Sykes began by comparing that hair sample, and the 10-year-old sample from Bhutan, against a database of collected animal DNA. "In the Himalayas, I found the usual sorts of bears and other creatures amongst the collection," said Sykes, as quoted in Phys.org.

"But the particularly interesting ones are the ones whose genetic fingerprints are linked not to the brown bears or any other modern bears, [but] to an ancient polar bear."

That polar bear lived in Norway between 40,000 and 120,000 years ago, and its DNA is a 100-percent match with the recent hair samples from Ladakh and Bhutan. "This is a species that hasn't been recorded for 40,000 years," Sykes said. "Now, we know one of these was walking around 10 years ago."


More research needed

Sykes — whose research has not yet been published in any peer-reviewed journal — stops short of saying that the Himalayas are home to an ancient breed of polar bear. "There's more work to be done on interpreting the results. I don't think it means there are ancient polar bears wandering around the Himalayas," he told the Telegraph.

"It could mean there is a subspecies of brown bear in the High Himalayas descended from the bear that was the ancestor of the polar bear," Sykes added. "Or it could mean there has been more recent hybridization between the brown bear and the descendant of the ancient polar bear."

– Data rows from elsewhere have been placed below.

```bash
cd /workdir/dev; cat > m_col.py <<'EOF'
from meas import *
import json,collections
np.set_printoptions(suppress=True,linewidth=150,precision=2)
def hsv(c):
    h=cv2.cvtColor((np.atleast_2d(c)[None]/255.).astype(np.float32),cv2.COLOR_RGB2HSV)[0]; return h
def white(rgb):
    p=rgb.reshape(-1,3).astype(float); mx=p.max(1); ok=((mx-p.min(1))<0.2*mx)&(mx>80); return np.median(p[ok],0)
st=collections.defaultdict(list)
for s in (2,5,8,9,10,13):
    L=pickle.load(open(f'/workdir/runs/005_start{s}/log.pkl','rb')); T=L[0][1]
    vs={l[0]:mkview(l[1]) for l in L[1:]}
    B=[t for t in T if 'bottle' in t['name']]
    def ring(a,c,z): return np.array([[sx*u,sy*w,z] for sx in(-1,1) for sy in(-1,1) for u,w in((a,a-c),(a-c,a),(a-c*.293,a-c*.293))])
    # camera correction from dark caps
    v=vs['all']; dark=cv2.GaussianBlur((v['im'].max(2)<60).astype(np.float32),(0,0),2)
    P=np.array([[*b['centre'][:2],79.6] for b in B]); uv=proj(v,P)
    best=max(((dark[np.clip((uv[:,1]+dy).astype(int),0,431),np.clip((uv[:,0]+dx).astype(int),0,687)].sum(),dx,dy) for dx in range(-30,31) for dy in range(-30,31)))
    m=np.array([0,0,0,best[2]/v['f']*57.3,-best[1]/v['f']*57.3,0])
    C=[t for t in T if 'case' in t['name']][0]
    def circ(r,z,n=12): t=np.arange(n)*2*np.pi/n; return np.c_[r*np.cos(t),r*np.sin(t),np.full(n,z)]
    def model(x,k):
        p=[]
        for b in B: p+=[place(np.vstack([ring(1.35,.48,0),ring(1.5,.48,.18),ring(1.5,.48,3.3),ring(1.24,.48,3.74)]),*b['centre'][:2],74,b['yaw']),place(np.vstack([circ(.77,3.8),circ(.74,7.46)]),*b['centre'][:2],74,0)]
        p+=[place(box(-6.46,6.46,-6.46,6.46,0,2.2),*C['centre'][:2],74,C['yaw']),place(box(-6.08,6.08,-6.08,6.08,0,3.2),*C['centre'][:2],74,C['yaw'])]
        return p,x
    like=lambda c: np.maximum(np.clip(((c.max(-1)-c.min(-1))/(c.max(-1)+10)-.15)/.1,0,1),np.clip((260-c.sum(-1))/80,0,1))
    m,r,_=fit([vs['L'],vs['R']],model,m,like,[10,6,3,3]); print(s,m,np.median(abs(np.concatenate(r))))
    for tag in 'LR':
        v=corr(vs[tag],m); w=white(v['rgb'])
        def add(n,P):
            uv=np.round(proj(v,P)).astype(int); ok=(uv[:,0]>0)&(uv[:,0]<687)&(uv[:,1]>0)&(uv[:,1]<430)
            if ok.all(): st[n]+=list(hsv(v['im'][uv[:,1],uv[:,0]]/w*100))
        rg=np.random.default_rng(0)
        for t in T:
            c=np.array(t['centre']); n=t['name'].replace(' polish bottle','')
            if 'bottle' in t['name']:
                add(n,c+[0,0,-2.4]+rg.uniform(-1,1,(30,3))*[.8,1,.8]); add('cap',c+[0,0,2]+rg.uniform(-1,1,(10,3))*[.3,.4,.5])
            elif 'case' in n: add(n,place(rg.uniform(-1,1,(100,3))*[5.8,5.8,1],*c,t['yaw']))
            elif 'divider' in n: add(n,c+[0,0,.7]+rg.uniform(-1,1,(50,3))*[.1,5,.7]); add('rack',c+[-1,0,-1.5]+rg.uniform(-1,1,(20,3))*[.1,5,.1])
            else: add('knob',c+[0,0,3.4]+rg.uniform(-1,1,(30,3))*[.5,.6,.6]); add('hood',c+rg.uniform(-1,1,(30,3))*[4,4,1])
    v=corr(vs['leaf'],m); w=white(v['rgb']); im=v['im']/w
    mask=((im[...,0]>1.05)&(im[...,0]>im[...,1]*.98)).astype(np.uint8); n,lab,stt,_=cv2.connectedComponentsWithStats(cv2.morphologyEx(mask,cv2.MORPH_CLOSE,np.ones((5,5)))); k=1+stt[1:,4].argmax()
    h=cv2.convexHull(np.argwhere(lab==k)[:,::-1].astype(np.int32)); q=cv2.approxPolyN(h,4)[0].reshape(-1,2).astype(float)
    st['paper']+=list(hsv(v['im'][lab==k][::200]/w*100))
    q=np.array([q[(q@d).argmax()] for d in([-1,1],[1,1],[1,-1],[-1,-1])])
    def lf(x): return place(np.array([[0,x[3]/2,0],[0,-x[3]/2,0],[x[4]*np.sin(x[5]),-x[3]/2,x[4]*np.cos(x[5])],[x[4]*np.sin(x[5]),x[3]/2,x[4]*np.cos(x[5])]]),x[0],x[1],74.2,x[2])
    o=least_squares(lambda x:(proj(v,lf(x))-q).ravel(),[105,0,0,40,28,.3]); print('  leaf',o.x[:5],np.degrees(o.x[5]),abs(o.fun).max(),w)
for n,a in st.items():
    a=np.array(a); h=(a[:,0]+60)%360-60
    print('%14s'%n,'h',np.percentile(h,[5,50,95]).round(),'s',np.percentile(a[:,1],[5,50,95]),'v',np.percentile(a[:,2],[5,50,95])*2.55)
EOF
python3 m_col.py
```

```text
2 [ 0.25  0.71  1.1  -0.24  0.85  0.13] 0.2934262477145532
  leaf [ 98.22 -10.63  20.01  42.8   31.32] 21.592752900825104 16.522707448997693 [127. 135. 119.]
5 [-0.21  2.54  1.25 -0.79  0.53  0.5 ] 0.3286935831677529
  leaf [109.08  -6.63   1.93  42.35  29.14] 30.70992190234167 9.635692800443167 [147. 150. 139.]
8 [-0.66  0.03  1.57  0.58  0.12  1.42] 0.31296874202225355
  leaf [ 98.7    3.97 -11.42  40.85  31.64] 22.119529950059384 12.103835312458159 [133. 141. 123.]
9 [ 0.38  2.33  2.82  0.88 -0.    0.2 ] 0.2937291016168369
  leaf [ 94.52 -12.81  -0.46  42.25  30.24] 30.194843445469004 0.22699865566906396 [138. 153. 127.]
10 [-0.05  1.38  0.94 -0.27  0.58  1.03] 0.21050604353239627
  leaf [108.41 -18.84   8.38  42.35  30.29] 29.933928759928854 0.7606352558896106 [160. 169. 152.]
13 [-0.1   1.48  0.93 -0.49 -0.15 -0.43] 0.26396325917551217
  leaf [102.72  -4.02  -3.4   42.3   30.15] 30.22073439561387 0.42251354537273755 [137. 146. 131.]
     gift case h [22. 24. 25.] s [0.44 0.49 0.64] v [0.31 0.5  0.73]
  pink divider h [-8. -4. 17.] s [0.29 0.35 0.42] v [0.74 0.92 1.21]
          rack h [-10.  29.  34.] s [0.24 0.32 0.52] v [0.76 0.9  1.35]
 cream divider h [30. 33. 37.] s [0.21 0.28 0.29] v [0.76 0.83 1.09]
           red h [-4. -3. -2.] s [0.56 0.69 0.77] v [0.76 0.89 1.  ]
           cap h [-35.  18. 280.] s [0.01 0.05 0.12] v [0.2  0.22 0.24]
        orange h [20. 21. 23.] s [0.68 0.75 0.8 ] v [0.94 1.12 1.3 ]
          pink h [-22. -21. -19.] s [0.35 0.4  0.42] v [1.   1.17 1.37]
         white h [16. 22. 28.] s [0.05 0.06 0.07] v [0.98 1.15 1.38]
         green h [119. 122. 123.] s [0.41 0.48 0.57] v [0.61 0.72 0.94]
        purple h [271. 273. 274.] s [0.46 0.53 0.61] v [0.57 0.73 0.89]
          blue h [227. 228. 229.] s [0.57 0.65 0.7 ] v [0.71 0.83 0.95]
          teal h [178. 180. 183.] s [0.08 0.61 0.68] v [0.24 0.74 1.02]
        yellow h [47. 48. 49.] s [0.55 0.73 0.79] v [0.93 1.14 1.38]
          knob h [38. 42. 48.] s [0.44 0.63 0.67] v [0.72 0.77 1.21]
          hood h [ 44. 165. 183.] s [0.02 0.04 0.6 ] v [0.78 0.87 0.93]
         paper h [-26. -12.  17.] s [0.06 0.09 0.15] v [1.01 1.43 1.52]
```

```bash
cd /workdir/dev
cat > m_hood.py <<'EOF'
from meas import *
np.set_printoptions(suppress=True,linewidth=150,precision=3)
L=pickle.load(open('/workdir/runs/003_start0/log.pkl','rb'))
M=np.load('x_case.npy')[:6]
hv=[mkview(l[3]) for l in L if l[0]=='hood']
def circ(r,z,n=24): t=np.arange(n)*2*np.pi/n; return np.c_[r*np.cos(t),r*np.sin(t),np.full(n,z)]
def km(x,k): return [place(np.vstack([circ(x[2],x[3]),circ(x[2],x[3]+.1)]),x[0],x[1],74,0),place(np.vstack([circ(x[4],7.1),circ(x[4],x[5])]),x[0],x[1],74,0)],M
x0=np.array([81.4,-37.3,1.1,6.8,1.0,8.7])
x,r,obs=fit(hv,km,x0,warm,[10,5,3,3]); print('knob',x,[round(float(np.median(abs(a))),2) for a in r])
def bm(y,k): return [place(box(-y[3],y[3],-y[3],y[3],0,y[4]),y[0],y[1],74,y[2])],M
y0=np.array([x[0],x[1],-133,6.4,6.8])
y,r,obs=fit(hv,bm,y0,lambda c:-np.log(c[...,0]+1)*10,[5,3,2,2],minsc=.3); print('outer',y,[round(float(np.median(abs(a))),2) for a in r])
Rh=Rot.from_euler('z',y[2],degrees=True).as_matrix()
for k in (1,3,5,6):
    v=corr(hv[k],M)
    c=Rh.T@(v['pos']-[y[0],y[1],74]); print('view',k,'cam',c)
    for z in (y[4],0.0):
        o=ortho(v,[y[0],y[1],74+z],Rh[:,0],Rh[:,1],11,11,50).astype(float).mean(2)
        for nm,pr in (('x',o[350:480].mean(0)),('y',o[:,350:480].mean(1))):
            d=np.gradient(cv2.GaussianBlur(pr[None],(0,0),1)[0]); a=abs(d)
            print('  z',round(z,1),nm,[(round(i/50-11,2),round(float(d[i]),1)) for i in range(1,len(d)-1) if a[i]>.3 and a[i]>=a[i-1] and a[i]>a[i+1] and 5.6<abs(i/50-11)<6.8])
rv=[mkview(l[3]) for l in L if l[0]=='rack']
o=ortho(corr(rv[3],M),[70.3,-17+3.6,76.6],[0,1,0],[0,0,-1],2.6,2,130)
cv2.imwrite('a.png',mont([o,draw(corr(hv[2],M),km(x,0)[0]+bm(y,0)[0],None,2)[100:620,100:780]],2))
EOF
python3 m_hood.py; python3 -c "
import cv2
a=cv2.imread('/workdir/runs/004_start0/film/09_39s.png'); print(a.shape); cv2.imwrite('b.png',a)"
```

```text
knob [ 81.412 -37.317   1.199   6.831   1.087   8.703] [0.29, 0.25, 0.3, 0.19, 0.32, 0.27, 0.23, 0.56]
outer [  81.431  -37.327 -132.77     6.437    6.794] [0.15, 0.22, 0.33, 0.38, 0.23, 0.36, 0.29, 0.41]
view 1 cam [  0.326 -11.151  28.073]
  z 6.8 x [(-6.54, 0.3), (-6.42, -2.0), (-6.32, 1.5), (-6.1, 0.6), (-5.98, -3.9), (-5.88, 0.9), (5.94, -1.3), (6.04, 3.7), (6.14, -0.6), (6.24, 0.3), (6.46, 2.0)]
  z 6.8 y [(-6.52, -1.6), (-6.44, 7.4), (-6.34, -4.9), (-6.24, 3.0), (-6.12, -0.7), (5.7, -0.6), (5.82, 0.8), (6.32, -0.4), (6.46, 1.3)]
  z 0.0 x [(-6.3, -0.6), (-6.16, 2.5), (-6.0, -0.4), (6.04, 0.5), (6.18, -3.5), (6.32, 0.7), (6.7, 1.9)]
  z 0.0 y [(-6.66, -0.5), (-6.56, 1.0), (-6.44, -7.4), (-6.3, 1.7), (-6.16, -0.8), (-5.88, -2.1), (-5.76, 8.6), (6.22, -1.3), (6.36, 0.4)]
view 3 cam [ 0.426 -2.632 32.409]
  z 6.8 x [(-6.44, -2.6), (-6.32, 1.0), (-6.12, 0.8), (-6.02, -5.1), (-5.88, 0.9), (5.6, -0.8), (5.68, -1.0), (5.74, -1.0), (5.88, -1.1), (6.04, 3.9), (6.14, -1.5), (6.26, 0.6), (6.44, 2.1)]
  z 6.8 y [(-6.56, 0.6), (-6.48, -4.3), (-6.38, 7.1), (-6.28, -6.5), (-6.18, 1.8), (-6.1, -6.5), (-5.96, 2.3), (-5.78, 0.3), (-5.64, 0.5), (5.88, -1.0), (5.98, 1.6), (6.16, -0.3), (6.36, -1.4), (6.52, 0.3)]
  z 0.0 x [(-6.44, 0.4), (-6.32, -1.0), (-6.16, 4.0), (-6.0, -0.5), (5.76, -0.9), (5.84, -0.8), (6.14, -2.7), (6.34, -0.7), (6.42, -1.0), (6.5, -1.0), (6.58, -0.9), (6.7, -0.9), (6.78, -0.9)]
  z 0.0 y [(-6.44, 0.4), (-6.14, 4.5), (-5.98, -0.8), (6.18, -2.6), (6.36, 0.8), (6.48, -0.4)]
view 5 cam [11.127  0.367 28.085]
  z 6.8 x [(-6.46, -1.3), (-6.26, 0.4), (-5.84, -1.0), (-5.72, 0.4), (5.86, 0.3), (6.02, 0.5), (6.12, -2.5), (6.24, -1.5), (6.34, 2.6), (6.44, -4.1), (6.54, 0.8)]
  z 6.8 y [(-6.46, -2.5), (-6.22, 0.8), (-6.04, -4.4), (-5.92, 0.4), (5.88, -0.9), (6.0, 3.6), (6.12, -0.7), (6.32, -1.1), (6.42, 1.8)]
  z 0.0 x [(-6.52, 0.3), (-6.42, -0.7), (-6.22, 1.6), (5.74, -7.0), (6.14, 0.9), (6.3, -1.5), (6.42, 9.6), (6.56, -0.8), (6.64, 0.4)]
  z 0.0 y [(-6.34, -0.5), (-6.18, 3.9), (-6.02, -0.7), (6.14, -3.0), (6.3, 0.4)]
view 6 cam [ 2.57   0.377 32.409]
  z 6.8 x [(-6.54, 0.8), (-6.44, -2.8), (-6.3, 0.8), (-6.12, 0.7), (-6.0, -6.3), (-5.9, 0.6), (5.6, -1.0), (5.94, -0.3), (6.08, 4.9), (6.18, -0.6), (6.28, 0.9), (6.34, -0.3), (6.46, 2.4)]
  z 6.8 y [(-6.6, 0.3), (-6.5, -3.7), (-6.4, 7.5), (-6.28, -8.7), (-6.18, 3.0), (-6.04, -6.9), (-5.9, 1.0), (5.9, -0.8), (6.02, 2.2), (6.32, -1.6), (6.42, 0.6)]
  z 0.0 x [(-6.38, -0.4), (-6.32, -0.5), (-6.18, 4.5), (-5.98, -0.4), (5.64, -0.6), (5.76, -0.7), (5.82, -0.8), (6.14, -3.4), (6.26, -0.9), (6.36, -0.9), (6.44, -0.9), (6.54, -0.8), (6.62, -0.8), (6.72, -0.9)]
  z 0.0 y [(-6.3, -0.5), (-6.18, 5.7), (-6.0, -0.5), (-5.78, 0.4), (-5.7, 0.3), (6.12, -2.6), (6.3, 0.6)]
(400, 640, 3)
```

Scientists recently discovered that polar bears and brown bears are more closely related than was previously thought. Mitochondrial DNA analysis from 2011 suggested that brown bears from Ireland may have given rise to the modern polar bear, but more recent research finds that — due to a long history of interbreeding — the genetic lines of polar bears and brown bears are muddled at best.

Though further study is needed to determine whether or not a yeti actually exists, Sykes' research is "much better science" than most other yeti investigations, Benjamin Radford, LiveScience's Bad Science columnist and deputy editor of Skeptical Inquirer magazine, told LiveScience.

"What's different about the Sykes study is that he's using good science and genetic testing," Radford added. "It is certainly much more plausible that a bear was mistaken for a Yeti than that there exists a giant, bipedal hominid race that no one has discovered!"